This International Museum Day may be a good opportunity to consider some of the growing number of museums dedicated to preserving the history of computing.
In the UK:
The National Museum of Computing, located on Bletchley Park, is an independent charity housing the world’s largest collection of functional historic computers, including the rebuilt Colossus, the world’s first electronic computer, and the WITCH, the world’s oldest working digital computer. The museum enables visitors to follow the development of computing from the ultra-secret pioneering efforts of the 1940s through the large systems and mainframes of the 1950s, 60s and 70s, and the rise of personal computing in the 1980s and beyond. (Images above are from http://www.tnmoc.org/)
http://www.tnmoc.org/
The Centre for Computing History is based in Cambridge. It hosts hands-on exhibitions, educational workshops and a wide range of activities and events. Most importantly, it makes the history of personal computing relevant and fun for all ages!
The growth and innovation of the computing revolution has been fast and furious. Having created our global society, whereby our thinking, means of communication and the way we organise our lives have been irreversibly transformed, it is now impossible to envisage a world without computers or the Internet.
There is now a generation growing up who know very little about how this has all come to pass. The Centre for Computing History tells this story.
http://www.computinghistory.org.uk/
In Australia:
The Museum of Computing History at Monash University is an exciting visual exploration of computer technology and how it has changed our lives. The Museum aims to provide a visual display of computing history as well as establish a reference collection demonstrating the use of computing technology at the university.
https://www.monash.edu/it/about-us/museum-of-computing-history
In the US:
The Computer History Museum in California dates from 1968, and claims to house the largest and most significant collection of computing artifacts in the world. The mission of the Computer History Museum is to preserve and present for posterity the artifacts and stories of the Information Age.

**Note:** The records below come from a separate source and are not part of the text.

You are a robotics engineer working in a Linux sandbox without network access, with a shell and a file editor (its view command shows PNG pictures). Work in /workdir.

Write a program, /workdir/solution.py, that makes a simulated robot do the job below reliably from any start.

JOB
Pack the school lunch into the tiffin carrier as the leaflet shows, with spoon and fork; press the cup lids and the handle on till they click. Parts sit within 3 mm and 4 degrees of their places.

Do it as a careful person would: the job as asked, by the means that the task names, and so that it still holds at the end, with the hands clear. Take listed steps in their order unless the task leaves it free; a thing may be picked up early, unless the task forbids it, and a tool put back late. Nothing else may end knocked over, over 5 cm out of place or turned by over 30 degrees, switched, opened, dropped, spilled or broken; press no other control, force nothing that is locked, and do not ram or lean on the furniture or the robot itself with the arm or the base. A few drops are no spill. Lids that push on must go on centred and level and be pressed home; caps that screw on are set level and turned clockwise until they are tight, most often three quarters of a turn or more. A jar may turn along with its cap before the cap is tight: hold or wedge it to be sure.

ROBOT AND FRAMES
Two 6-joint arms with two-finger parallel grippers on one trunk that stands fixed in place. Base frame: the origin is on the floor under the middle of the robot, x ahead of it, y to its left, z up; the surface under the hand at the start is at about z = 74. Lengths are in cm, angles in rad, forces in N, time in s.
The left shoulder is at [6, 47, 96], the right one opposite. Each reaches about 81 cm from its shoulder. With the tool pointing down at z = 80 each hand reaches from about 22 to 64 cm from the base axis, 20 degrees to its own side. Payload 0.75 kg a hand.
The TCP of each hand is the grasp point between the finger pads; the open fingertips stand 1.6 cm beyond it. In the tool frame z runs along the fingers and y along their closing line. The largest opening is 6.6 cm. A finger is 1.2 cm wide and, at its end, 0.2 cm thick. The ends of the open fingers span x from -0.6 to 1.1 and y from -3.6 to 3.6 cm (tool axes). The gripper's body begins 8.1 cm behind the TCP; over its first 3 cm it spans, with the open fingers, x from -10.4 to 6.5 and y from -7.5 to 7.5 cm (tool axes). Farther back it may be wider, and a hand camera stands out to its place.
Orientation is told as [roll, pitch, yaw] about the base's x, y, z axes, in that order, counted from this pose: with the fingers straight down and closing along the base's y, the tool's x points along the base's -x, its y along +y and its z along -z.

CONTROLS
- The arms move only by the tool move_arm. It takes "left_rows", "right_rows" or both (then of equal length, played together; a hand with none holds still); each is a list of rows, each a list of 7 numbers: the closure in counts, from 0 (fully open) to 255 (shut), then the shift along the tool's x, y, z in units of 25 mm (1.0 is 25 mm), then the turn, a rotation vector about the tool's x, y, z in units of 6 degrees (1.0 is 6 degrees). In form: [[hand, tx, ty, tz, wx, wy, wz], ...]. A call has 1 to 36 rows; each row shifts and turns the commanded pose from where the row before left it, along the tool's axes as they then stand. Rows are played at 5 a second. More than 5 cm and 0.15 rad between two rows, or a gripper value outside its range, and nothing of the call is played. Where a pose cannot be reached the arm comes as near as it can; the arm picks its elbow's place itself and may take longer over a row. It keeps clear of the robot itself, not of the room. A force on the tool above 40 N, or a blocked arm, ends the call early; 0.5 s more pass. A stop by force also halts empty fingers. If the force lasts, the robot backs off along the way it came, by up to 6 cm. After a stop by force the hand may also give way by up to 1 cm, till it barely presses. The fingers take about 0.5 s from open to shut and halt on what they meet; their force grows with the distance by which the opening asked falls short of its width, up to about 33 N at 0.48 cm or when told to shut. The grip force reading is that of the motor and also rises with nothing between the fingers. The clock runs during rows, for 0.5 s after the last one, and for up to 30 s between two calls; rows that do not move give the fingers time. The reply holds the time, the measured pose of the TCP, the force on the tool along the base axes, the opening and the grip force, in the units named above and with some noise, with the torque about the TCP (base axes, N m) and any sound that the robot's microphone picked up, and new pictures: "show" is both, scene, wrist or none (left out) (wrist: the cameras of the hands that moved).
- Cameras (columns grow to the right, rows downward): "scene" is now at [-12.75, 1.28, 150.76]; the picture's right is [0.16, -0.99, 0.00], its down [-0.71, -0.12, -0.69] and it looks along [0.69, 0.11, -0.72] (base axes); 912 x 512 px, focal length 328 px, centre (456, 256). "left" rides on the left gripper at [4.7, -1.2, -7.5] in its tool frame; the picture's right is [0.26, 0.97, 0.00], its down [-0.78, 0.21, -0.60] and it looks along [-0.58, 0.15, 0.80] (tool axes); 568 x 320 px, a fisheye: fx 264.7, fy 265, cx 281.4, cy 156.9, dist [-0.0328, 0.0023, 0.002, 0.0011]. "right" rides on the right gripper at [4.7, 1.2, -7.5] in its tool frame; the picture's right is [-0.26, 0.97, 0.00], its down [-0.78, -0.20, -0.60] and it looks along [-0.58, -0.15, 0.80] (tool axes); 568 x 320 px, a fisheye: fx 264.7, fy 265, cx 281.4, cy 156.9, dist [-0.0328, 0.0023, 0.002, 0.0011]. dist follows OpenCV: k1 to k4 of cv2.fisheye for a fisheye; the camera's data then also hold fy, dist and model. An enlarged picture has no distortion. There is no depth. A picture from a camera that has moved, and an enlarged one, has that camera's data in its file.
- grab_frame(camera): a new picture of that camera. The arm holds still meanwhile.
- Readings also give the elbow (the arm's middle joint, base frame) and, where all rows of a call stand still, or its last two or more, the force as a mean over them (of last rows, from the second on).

http://www.computerhistory.org/
In Europe:
The Heinz Nixdorf MuseumsForum (HNF) in Paderborn, Germany, invites visitors to experience the history, present and future of information technology over 6,000 m² of floorspace, from the first written characters, via typewriters and calculating machines all the way to early computers and present-day robots. This museum is said to have the greatest number of items on exhibit of any computing museum.